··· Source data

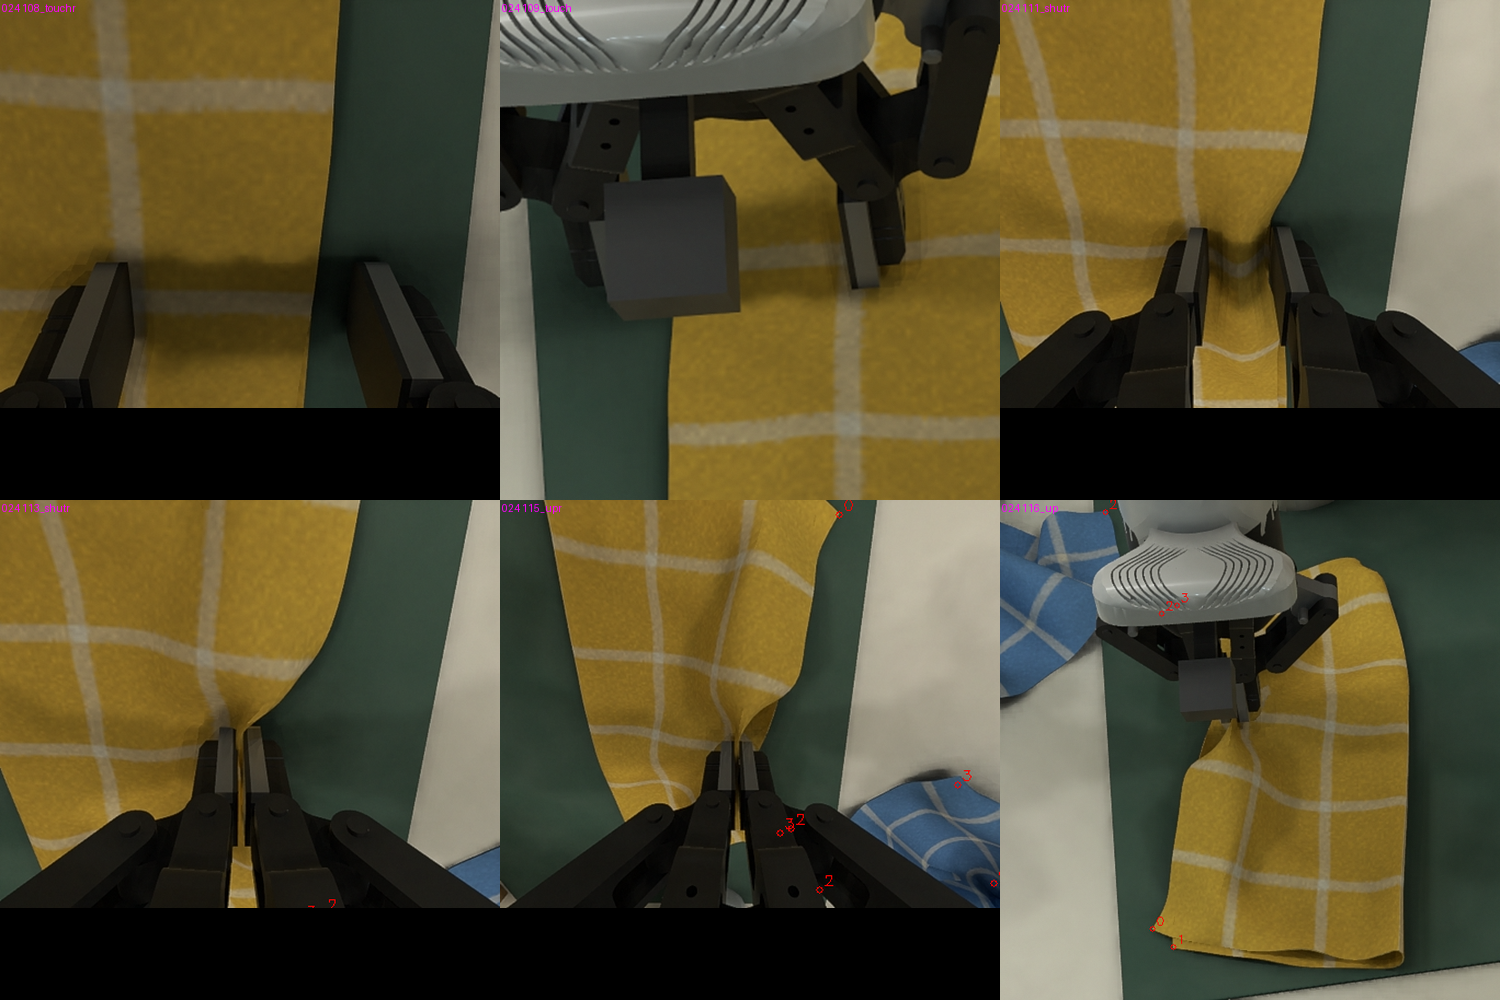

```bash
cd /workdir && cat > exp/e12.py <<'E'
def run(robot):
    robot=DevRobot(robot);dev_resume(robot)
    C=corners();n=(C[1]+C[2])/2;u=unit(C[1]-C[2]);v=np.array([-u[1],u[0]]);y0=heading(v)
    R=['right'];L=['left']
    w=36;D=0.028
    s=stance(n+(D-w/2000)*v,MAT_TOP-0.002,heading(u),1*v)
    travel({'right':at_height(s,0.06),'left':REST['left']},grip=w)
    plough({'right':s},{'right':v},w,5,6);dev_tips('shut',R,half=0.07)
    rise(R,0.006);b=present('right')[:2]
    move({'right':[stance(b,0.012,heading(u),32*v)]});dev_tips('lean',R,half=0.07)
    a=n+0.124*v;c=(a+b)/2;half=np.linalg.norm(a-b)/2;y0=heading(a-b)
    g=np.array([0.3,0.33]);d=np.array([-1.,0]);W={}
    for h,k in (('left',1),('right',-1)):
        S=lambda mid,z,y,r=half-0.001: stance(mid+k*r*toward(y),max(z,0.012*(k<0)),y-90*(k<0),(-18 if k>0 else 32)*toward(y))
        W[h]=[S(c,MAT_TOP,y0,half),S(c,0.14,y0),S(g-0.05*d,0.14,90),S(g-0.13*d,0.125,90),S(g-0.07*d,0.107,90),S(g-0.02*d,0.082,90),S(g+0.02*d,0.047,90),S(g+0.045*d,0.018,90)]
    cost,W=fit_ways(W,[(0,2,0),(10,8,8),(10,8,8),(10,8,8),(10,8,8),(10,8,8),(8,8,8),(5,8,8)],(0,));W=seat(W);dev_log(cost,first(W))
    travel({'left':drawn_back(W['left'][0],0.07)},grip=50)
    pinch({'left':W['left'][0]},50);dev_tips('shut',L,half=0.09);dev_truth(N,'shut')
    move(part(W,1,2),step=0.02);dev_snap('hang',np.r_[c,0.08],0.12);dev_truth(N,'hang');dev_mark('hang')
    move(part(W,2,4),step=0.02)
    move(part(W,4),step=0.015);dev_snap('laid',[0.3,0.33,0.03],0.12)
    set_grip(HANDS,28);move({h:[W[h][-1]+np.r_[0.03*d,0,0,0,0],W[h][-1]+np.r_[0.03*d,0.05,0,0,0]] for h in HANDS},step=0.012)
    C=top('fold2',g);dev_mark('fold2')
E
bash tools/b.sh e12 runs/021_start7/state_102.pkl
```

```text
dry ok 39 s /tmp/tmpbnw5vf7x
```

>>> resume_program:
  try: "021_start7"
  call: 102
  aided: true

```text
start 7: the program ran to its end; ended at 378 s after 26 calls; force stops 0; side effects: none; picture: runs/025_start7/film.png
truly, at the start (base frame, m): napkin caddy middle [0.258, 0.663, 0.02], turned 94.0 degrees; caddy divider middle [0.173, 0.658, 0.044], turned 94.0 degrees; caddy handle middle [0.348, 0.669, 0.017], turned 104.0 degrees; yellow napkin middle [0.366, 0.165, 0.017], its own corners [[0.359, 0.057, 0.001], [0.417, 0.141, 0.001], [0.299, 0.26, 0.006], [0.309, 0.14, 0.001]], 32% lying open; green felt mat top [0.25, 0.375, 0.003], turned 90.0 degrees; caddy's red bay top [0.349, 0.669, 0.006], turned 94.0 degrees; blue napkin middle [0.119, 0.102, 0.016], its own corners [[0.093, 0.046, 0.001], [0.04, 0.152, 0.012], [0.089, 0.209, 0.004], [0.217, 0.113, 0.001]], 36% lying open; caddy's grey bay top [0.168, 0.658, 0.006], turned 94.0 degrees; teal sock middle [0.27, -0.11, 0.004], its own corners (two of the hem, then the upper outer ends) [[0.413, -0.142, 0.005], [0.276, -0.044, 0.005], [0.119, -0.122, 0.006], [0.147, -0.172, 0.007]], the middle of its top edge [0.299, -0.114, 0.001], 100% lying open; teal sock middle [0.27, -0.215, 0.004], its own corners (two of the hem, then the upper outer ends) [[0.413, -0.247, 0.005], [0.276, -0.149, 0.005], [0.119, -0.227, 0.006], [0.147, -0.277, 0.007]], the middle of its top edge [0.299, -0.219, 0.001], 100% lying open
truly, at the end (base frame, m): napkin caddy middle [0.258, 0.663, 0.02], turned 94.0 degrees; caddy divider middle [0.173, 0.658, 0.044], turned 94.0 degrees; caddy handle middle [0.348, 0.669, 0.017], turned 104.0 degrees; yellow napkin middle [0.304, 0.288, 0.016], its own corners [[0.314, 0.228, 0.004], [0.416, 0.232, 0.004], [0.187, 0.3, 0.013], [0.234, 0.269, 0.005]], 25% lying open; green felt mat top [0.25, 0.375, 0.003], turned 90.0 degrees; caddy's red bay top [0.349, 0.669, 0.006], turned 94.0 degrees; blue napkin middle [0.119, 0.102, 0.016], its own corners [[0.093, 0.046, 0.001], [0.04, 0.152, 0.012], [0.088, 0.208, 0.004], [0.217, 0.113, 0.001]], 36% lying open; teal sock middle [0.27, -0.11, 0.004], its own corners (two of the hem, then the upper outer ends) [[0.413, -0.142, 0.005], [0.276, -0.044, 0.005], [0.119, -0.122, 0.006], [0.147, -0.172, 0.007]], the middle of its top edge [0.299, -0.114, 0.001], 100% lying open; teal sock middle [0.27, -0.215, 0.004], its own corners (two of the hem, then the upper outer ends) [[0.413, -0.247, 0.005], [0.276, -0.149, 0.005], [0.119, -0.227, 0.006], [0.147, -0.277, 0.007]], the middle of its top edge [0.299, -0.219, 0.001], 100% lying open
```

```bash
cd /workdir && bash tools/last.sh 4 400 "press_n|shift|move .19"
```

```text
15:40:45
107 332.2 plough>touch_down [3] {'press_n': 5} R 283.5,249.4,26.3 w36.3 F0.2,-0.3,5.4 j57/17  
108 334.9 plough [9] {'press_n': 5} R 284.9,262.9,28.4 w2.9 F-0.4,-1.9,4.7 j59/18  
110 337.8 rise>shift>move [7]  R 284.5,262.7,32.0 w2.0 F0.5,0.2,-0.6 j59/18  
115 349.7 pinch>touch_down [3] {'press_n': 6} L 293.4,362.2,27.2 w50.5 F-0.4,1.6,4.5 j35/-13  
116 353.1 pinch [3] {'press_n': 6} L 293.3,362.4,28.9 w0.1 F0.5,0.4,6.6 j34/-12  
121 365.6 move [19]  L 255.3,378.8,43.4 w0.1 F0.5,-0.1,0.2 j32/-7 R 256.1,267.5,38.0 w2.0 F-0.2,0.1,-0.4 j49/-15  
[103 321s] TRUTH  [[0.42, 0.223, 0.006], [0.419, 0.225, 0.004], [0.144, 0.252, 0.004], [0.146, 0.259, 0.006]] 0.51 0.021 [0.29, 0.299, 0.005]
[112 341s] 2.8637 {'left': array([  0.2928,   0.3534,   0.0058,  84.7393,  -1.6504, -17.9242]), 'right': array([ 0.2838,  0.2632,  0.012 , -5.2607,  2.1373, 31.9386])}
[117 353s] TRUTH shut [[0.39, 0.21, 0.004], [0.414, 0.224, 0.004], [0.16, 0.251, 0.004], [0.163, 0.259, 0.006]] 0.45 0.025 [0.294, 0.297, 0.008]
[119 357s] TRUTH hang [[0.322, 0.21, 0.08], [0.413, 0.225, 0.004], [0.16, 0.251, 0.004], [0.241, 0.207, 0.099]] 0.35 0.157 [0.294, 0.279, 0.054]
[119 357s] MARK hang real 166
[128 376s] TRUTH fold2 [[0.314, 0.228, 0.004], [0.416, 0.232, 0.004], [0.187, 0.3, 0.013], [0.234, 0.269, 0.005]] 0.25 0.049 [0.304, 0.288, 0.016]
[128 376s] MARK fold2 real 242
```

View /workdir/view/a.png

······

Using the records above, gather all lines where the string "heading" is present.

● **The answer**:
    C=corners();n=(C[1]+C[2])/2;u=unit(C[1]-C[2]);v=np.array([-u[1],u[0]]);y0=heading(v)
    s=stance(n+(D-w/2000)*v,MAT_TOP-0.002,heading(u),1*v)
    move({'right':[stance(b,0.012,heading(u),32*v)]});dev_tips('lean',R,half=0.07)
    a=n+0.124*v;c=(a+b)/2;half=np.linalg.norm(a-b)/2;y0=heading(a-b)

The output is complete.